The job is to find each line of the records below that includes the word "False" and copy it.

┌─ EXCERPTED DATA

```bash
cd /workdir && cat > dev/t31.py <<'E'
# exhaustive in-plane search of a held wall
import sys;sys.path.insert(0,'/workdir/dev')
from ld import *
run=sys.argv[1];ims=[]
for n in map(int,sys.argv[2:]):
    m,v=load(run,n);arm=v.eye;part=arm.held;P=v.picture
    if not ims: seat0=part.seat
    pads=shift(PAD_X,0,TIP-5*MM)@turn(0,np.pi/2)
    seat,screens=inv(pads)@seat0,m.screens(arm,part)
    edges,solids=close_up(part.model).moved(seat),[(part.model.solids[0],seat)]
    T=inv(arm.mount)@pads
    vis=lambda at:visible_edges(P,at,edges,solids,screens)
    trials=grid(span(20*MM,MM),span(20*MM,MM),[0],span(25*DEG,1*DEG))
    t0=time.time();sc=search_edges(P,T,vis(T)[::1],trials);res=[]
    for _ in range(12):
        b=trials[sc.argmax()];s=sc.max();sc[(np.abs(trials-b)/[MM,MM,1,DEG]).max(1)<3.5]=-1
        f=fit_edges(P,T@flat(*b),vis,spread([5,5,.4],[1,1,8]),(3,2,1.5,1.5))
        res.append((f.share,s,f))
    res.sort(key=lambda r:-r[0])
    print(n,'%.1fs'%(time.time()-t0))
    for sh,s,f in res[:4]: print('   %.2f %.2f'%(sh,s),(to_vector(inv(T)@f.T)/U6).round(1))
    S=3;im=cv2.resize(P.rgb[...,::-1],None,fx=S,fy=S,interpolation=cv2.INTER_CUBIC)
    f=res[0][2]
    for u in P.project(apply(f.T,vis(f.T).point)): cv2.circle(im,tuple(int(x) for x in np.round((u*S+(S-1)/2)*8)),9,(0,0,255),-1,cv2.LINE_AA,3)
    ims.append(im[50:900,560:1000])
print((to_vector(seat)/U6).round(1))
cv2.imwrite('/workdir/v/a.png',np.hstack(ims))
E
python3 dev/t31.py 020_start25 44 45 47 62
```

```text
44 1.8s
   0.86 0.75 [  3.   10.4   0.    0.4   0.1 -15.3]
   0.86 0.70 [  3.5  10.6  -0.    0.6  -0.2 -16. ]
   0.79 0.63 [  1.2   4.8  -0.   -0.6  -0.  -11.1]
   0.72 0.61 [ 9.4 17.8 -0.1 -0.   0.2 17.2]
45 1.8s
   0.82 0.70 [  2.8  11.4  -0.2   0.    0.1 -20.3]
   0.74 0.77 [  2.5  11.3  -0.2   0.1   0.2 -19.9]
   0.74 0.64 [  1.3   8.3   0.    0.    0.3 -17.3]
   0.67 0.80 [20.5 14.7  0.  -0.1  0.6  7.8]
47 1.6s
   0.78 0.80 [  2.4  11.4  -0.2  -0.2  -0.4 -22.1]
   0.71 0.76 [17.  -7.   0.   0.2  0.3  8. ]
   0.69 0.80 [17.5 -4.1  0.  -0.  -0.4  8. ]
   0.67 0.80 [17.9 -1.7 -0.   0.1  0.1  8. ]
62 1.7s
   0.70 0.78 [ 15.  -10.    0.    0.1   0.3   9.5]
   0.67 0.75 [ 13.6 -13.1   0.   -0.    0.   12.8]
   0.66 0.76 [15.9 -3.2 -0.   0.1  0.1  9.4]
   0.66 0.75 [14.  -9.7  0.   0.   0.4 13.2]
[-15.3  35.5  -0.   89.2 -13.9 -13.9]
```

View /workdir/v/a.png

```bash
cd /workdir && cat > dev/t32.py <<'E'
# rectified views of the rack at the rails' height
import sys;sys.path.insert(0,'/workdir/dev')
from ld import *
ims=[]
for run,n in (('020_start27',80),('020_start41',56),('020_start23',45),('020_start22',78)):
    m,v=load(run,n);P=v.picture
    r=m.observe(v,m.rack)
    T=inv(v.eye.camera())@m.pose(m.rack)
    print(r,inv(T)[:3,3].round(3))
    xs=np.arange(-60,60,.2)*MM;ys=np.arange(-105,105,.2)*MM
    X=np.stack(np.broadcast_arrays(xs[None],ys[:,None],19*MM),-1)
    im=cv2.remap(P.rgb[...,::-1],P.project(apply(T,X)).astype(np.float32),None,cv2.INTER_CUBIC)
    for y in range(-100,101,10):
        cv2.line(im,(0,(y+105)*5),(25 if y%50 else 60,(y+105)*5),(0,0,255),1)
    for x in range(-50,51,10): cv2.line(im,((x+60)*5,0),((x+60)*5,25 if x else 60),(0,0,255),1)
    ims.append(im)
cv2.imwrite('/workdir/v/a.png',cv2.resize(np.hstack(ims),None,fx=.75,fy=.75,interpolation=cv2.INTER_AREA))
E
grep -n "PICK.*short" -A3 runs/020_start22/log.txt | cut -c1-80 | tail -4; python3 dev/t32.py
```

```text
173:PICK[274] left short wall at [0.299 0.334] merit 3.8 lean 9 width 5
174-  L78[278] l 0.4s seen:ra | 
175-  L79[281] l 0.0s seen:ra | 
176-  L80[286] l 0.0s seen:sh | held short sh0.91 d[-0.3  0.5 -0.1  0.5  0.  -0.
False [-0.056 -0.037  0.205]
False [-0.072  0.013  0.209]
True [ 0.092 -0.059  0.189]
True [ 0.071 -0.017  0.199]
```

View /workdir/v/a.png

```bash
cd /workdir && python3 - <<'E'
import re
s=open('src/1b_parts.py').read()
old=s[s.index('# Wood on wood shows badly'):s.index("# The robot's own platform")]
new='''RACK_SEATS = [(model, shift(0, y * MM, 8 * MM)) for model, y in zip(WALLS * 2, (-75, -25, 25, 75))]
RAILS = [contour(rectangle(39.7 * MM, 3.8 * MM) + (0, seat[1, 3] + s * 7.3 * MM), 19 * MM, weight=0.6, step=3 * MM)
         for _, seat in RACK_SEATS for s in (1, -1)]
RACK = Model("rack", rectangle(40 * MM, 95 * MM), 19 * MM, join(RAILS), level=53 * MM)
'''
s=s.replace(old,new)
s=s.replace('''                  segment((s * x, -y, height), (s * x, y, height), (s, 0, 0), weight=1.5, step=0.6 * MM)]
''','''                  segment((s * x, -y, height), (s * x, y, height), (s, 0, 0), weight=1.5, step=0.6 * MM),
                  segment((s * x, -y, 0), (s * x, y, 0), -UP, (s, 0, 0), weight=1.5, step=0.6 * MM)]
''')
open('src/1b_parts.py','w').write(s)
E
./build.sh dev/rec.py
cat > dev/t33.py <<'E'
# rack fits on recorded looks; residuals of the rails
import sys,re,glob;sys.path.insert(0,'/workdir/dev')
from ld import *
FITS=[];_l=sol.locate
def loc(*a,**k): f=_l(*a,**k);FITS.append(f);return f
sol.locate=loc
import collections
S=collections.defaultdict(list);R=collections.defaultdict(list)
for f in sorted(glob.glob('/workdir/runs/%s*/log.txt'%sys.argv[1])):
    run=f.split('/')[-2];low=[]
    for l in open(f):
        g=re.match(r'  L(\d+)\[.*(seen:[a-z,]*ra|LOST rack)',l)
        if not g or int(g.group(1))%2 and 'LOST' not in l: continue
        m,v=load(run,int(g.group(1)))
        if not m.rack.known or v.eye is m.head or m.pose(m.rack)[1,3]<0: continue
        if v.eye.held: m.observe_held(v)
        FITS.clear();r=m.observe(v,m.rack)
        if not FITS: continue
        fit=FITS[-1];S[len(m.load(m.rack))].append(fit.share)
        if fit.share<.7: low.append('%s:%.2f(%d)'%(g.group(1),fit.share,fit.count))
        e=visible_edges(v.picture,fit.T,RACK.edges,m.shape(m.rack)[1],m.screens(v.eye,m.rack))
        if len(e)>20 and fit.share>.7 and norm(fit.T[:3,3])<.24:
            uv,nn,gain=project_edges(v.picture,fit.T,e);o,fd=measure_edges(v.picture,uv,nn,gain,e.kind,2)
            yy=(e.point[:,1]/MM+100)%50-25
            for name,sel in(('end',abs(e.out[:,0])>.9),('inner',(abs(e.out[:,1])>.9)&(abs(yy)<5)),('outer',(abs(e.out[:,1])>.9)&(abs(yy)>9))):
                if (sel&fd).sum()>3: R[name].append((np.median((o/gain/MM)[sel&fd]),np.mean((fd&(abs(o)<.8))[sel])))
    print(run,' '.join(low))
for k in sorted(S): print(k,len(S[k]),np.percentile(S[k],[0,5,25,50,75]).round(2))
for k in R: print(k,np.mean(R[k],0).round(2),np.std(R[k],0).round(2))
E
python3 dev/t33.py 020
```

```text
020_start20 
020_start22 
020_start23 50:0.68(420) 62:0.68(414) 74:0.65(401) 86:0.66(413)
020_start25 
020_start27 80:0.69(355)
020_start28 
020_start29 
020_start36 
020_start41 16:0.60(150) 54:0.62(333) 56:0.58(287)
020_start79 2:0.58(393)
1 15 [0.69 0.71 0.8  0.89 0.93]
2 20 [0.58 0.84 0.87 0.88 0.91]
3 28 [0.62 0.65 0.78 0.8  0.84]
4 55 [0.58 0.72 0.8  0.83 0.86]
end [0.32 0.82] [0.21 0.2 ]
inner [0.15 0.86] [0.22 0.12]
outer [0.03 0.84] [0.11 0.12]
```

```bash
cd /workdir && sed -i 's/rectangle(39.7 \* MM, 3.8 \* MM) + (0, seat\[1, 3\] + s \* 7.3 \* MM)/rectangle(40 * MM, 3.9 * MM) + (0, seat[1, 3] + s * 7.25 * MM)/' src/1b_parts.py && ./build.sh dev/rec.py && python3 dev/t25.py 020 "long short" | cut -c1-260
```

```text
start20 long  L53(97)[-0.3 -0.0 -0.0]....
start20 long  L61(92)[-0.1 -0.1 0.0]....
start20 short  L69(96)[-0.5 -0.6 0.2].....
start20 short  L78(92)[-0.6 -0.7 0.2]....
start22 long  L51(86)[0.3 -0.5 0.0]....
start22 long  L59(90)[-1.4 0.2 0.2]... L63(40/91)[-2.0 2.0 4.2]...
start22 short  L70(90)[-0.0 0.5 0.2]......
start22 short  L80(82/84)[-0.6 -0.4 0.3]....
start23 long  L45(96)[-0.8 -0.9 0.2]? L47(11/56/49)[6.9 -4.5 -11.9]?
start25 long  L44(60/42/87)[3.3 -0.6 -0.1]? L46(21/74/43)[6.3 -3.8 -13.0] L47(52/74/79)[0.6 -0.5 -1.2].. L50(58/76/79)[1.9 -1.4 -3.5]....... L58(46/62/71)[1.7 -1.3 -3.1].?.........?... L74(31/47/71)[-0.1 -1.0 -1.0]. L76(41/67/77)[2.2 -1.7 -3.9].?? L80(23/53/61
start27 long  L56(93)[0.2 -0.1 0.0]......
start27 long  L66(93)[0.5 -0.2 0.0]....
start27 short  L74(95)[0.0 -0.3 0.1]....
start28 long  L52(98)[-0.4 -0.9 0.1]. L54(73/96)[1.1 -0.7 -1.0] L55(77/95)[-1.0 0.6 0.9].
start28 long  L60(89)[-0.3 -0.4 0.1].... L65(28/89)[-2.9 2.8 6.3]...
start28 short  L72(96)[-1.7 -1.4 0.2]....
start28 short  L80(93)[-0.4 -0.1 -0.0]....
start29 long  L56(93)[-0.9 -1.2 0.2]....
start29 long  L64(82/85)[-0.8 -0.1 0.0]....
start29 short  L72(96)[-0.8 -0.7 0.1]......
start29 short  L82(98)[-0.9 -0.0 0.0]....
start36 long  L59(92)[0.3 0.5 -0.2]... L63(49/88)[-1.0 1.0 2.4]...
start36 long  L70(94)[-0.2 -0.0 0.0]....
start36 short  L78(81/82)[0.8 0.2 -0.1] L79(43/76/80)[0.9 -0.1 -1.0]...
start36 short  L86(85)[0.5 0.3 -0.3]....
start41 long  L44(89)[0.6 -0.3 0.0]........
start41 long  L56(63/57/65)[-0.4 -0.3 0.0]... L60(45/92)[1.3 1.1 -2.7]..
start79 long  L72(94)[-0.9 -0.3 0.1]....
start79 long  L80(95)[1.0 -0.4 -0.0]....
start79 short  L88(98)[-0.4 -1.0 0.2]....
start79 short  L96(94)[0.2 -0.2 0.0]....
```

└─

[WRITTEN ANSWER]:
False [-0.056 -0.037  0.205]
False [-0.072  0.013  0.209]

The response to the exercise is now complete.